2.4. Statistical analysis

We evaluated prevalent COPD diagnosis and chronic bronchitis symptoms reported during the 2005–2010 interview. We were unable to evaluate disease incidence because diagnoses and symptoms were not collected from all farmers at enrollment, prohibiting our ability to confidently exclude prevalent cases and because the questions used to collect exposure information at each interview did not provide a clear temporal ordering of exposure and disease.

We examined the distribution of demographic and lifestyle characteristics reported at enrollment for all participants, and by disease status. We also examined the distribution of animal production and insecticide use at each interview overall and by disease status to identify temporal variation in animal production or insecticide use during the study period. Based on literature and directed acyclic graphs (DAG), (Greenland et al., 1999) we identified age, state, gender, education, and smoking as potential confounders of associations between animal production, insecticide use, and COPD outcomes. We saw no evidence of correlation among the insecticides to suggest potential confounding by correlated exposures.

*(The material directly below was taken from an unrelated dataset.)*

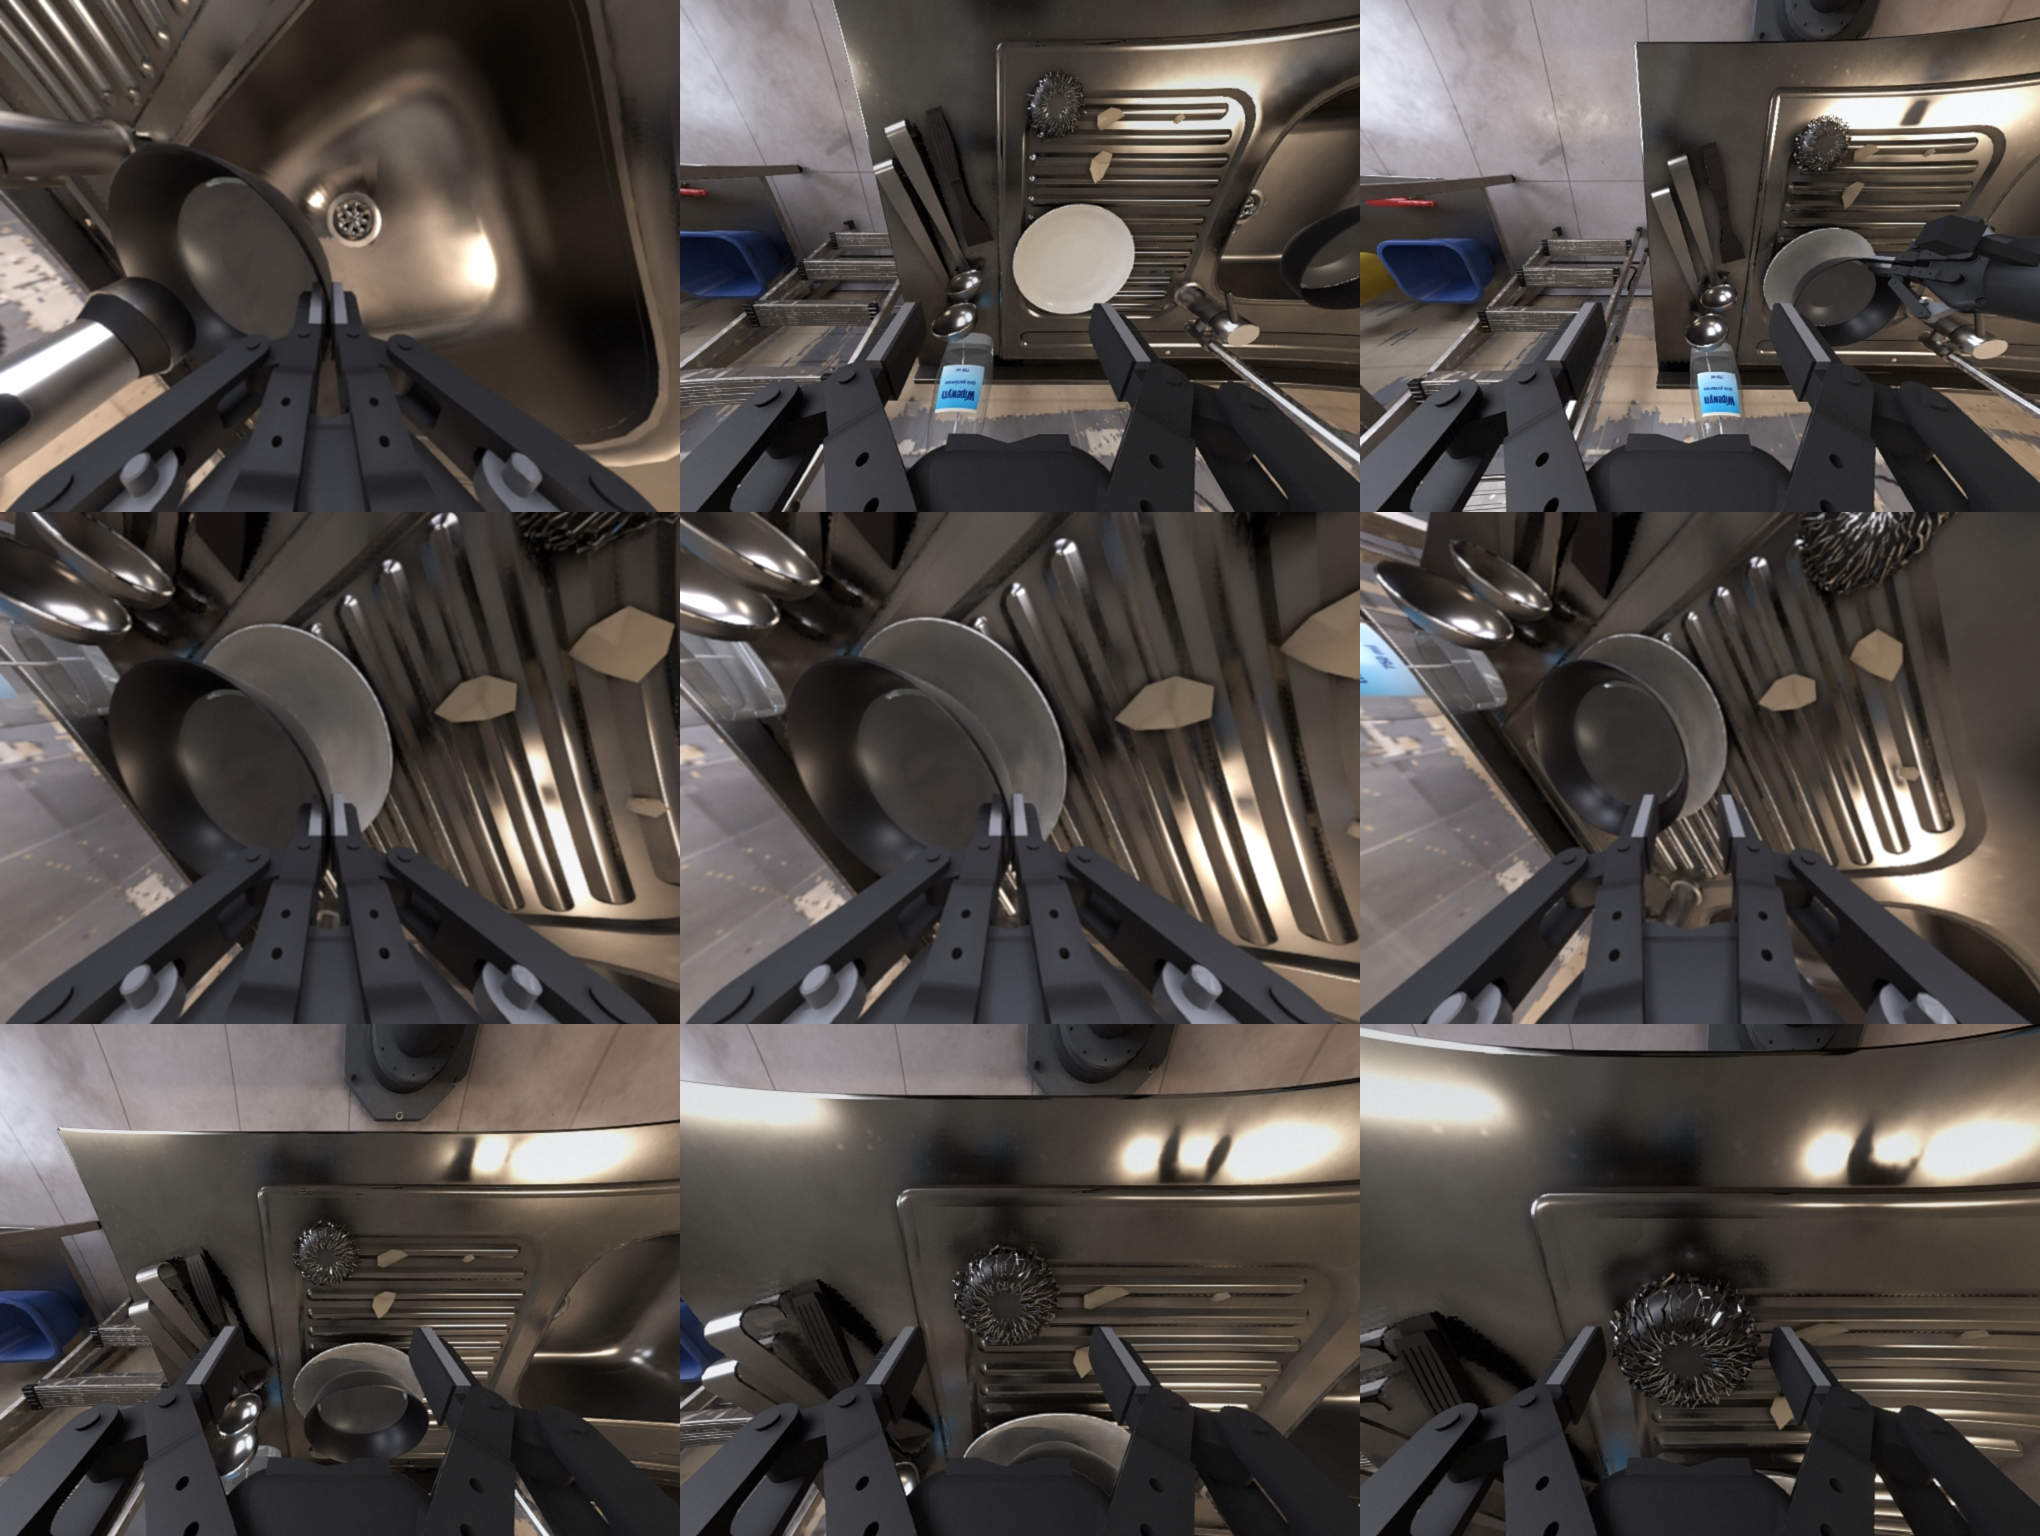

To control for confounding we used stabilized inverse probability of exposure weights (IPEW), which create a “pseudo-population” where the distributions of confounding variables are similar across exposure groups. This is a form of direct standardization that results in no association between the exposure and confounders in the analysis population (Cole and Hernan, 2008). To derive exposure weights, we used linear, logistic, or polytomous logistic regression models for continuous, binary, and multi-level exposures, respectively, to estimate the predicted probability of exposure, conditional on the identified con- founders (categorized as shown in Table 1). We assigned each individual a weight equal to the inverse of the predicted probability that the person had his/her observed exposure. To stabilize the weights, we multiplied each weight by the marginal probability of the individual’s observed exposure status.

Table 1.

Distribution of demographic and lifestyle characteristics by COPD diagnosis and symptoms among 22,491 farmers participating in the 2005–2010 interview, Agricultural Health Study.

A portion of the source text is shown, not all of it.